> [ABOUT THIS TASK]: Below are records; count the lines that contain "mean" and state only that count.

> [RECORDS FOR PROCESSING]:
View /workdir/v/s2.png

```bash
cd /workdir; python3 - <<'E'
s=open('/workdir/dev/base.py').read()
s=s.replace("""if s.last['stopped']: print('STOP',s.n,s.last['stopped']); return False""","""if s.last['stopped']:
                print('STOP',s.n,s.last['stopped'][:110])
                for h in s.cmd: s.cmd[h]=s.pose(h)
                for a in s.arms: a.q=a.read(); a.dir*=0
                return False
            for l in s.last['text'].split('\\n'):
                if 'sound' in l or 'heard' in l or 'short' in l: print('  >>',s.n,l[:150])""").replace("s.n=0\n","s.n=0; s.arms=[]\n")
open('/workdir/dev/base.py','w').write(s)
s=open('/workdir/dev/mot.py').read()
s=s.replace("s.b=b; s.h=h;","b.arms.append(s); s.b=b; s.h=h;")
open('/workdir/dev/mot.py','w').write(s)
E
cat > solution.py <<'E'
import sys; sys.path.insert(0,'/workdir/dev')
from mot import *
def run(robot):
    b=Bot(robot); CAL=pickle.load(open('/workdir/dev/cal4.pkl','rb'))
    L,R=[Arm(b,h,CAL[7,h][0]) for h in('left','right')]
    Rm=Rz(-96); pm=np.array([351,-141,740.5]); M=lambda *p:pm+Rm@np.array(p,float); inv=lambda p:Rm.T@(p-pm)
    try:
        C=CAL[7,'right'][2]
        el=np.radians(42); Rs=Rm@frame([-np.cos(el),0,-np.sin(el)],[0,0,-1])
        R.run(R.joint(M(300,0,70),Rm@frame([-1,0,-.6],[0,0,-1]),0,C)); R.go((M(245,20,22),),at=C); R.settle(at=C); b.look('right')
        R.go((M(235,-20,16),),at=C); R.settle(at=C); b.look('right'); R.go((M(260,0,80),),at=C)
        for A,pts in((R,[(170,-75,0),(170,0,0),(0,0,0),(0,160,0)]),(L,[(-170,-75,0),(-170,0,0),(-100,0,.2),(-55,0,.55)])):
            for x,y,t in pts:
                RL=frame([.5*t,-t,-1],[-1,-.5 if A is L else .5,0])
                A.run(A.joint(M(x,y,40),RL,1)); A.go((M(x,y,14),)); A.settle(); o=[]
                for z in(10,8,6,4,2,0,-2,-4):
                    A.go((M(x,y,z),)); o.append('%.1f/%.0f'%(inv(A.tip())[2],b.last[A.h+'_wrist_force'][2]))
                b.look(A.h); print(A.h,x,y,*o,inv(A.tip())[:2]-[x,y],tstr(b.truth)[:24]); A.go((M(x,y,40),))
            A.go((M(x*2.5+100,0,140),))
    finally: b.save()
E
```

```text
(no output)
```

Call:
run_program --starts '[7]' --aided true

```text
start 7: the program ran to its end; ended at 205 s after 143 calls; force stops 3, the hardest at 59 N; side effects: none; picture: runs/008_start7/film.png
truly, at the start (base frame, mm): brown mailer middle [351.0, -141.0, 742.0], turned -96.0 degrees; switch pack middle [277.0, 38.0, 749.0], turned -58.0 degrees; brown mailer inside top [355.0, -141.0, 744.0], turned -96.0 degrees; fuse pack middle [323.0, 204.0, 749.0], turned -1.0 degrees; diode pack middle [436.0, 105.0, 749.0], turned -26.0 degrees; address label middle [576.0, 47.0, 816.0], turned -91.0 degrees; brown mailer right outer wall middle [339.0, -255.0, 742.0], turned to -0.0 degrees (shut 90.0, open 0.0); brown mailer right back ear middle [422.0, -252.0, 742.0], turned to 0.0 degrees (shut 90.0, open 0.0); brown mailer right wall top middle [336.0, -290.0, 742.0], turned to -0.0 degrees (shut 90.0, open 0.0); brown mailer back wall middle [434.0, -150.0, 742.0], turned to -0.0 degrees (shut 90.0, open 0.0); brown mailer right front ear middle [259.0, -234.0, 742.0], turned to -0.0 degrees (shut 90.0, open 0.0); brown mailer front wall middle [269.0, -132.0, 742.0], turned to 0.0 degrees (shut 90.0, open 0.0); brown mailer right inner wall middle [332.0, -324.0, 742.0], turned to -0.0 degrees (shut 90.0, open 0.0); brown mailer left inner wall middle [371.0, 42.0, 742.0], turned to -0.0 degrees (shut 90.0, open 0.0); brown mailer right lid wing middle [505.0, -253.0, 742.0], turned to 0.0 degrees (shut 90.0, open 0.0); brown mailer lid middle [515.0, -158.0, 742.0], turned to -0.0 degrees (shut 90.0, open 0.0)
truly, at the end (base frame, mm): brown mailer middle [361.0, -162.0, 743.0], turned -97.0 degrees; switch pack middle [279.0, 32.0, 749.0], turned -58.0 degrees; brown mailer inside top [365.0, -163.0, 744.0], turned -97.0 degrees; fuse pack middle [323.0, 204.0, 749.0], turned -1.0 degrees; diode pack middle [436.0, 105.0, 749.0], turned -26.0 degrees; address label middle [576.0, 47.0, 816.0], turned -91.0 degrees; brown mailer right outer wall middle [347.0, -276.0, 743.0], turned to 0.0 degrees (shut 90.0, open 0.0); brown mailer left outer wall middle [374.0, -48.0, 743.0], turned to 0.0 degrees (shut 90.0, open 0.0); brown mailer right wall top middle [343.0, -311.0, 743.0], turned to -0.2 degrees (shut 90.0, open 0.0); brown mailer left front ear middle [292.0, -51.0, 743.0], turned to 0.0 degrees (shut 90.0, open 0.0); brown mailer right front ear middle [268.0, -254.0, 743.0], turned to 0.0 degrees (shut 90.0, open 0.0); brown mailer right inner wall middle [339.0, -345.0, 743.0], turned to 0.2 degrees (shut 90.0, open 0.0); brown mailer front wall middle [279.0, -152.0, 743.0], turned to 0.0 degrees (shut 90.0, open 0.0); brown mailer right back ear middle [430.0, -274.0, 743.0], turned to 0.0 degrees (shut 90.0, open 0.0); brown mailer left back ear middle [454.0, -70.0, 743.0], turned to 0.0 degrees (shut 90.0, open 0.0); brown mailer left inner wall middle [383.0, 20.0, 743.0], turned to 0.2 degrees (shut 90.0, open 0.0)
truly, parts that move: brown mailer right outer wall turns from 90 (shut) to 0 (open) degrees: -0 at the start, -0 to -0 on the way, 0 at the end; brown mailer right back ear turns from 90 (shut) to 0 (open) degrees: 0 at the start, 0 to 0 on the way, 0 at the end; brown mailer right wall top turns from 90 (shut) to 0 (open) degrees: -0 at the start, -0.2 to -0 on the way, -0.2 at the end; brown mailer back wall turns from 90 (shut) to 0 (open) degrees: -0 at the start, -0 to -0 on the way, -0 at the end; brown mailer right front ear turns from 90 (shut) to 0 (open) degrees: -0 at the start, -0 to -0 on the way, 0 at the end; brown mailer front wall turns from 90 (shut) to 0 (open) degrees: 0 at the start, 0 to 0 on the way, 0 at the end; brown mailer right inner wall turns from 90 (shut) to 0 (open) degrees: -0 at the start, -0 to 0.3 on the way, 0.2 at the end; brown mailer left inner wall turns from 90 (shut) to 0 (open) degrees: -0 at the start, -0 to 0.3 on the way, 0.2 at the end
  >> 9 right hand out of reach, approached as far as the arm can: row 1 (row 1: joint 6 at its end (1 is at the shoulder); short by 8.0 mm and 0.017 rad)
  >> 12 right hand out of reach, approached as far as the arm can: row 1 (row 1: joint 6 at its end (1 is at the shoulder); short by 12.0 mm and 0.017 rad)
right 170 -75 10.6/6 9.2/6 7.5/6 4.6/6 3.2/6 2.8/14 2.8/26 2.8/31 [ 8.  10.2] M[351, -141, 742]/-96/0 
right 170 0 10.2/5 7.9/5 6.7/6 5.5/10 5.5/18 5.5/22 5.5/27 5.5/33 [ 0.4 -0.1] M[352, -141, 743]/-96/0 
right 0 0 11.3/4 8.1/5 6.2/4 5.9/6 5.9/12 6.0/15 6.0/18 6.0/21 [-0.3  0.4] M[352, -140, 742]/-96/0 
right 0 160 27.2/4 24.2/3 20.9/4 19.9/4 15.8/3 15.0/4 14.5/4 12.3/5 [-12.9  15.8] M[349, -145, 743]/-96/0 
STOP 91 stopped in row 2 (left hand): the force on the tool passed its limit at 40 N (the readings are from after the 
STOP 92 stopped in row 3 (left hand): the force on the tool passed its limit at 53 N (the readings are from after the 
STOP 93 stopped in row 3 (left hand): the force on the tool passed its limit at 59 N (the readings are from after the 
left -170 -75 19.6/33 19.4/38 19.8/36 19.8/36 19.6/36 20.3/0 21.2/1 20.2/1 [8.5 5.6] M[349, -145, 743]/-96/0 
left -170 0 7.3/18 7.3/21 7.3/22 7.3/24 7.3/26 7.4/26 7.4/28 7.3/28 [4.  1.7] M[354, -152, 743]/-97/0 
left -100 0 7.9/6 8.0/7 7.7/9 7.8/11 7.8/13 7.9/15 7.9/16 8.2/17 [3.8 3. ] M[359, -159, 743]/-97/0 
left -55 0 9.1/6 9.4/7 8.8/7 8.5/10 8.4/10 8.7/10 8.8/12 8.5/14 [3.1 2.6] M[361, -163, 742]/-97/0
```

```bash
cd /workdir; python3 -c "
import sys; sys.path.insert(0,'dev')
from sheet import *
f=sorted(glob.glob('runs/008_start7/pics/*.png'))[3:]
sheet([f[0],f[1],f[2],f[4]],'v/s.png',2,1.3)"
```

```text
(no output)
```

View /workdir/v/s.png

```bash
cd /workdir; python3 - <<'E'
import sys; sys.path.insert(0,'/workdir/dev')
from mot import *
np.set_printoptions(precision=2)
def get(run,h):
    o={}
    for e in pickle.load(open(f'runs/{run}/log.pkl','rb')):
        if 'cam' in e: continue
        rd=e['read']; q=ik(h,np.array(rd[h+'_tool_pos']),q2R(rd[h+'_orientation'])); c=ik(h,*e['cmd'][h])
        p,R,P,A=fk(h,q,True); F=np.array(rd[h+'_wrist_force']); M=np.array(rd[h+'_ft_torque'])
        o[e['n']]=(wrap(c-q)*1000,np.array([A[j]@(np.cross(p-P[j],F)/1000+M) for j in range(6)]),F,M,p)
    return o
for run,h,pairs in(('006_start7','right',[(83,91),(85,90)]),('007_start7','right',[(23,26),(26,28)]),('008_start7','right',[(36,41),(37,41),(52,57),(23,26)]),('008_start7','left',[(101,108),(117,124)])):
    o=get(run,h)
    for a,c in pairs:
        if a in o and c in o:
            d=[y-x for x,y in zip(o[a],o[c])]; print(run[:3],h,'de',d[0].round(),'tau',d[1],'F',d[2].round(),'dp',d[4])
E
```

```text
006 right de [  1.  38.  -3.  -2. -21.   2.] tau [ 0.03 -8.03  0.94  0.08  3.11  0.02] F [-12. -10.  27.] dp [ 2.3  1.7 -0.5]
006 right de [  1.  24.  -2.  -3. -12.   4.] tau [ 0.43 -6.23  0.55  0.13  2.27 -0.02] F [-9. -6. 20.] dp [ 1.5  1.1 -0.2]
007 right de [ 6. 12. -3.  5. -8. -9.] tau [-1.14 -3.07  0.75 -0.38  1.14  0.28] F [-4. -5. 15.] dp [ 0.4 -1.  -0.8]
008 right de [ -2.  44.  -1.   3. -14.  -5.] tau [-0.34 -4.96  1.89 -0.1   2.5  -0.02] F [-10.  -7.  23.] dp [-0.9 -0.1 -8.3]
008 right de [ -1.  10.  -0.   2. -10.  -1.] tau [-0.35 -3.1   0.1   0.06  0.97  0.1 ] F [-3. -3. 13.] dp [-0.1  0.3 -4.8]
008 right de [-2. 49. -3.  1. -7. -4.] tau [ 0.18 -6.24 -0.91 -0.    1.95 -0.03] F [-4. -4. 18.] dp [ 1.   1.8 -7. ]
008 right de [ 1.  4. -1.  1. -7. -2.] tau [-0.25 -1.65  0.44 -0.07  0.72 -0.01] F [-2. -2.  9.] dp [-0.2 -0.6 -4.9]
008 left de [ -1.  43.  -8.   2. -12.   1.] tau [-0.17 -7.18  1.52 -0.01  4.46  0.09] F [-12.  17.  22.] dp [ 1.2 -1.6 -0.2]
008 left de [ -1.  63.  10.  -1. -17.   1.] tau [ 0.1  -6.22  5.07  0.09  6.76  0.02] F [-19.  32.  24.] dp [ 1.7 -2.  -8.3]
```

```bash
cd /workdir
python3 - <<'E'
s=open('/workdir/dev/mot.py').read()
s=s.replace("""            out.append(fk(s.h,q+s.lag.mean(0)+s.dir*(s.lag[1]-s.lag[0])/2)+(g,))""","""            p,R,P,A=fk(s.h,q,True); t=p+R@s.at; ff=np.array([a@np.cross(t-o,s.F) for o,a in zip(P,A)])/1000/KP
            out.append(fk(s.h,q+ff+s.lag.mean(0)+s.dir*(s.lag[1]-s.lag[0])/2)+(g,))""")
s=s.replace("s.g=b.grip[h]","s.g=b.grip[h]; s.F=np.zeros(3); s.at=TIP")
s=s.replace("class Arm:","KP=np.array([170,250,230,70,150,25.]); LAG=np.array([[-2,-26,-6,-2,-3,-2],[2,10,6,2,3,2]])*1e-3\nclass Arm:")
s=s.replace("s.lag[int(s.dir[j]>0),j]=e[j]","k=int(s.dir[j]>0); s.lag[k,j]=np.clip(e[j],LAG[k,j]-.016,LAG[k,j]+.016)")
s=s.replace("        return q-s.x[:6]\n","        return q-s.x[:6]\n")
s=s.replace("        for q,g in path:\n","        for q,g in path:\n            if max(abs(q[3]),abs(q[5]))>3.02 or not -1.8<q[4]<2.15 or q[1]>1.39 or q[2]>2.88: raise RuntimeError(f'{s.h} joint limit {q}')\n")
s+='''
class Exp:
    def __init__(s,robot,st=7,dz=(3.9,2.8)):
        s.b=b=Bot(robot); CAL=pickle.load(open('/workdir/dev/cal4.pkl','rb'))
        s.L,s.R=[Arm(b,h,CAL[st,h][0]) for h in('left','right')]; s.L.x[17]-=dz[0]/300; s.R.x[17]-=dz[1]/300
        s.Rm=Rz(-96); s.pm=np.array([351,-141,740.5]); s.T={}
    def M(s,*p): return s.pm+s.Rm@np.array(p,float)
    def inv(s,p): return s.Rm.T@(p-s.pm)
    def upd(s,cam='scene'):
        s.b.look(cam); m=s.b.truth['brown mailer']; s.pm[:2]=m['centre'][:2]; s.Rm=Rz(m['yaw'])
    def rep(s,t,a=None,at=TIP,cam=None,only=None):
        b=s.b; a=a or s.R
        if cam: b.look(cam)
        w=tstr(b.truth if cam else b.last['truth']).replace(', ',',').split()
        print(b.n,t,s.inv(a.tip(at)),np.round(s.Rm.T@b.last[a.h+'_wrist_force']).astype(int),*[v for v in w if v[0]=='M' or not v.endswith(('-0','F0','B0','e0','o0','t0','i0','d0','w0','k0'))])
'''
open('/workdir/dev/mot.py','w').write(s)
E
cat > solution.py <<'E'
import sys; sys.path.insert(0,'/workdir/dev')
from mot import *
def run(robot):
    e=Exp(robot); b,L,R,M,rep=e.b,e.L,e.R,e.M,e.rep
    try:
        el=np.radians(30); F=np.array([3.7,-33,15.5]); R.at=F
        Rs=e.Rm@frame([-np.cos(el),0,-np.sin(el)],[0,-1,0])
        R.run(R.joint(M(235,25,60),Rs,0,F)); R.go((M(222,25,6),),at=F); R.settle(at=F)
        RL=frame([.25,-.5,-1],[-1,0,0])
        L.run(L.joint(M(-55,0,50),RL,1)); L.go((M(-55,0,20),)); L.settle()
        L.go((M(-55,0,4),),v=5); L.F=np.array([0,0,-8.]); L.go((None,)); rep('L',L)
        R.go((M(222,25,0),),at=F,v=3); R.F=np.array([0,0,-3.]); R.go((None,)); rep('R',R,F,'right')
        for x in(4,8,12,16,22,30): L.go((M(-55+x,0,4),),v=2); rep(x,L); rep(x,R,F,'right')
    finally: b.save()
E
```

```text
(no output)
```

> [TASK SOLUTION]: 2